レンダリア様Type:Sに、オーダー順は通用しない!”
”『平手』をコールしたら即、その場で《処される》からな。
食後に『平手』希望なら、『アイコー』を持って来た時に言わないと”
入り口の右奥、四人掛けの席に陣取った常連達が囁き合う。
”アイツ、もう駄目だ。

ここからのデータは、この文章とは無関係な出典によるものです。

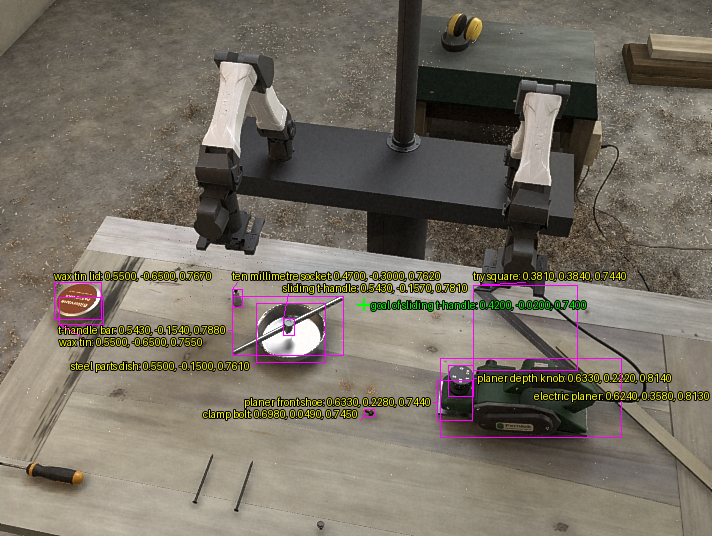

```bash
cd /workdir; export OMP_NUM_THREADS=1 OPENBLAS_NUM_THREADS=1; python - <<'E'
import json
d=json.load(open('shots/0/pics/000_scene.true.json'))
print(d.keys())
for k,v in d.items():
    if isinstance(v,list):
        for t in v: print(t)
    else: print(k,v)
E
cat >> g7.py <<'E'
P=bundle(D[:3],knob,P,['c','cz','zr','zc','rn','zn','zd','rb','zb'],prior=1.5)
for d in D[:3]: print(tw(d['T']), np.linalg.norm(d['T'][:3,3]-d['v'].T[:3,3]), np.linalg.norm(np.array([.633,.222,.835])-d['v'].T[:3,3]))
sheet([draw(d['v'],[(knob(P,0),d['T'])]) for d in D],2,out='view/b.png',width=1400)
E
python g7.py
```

『平手』激マシなんて、人間には鬼畜過ぎる!”
”俺ら悪魔でも、明日明後日が連休とかじゃなきゃ、怖くて挑戦出来ねぇわ”
”おい、動かないぞ?死んだか!?”
”生きてても、二度と来店しないだろうよ・・・爺さんは、どう見る?”
”・・・頭がおかしい、としか思えんな”
隣の席に座った老人は、顔を上げず。
スケッチブックにペンを踊らせながら、端的に答える。
静まり返った店内。
だが。
そこから《奇蹟》が起こった。
「無礼者め。
──────けれど、貴方の蛮勇、嫌いじゃないわよ?」
紫色に腫れ上がった頬を、優しくなぞる手。
青年は目を見開き。
それから滝のように涙を流して、頭を垂れる。
「あっ、ありがっ!・・・ありがど、ございまじだあっっ!!」
「ふふ。ごゆっくり、どうぞ」
”ちょ!ちょっと待てッ!!
何で注文してないのに、『デレ』が!?”
”しかも!通常とは違う、『特別な御言葉』付き!?”
”本日は、サービスデー!?《突発イベント》かよ、これ!?”
”ひょっとして、『平手』にのみ付くサービスとか!?
どうなんだ、爺さん!?”
常連4名の視線を集め。
老人は、静かに顔を上げる。
───無言。
しかし、たっぷりと何かを含んだ、意味深な表情。
”たまらん!!追加オーダーだ!!”
”震える!!追加オーダー、スタンバイ!!”
”お前らだけに、いいカッコはさせねぇ!!同じくだ!!”
”父さん、母さん!!親不孝でゴメン!!
俺・・・・・・【鬼マシ】でいくッ!!”
”””なッ、何だとおおッ!!??”””
メニュー表を囲んで俄然がっつく常連達に、ほくそ笑む老人。
してやったり。
これで少しは、今日の売上が増える筈。
Type:M───レンダリア嬢も、喜ぶことだろう。
だが。
”・・・頭がおかしい、としか思えんな”
足元の黒猫も。
それに合わせて頷くように、小さく頭を振った。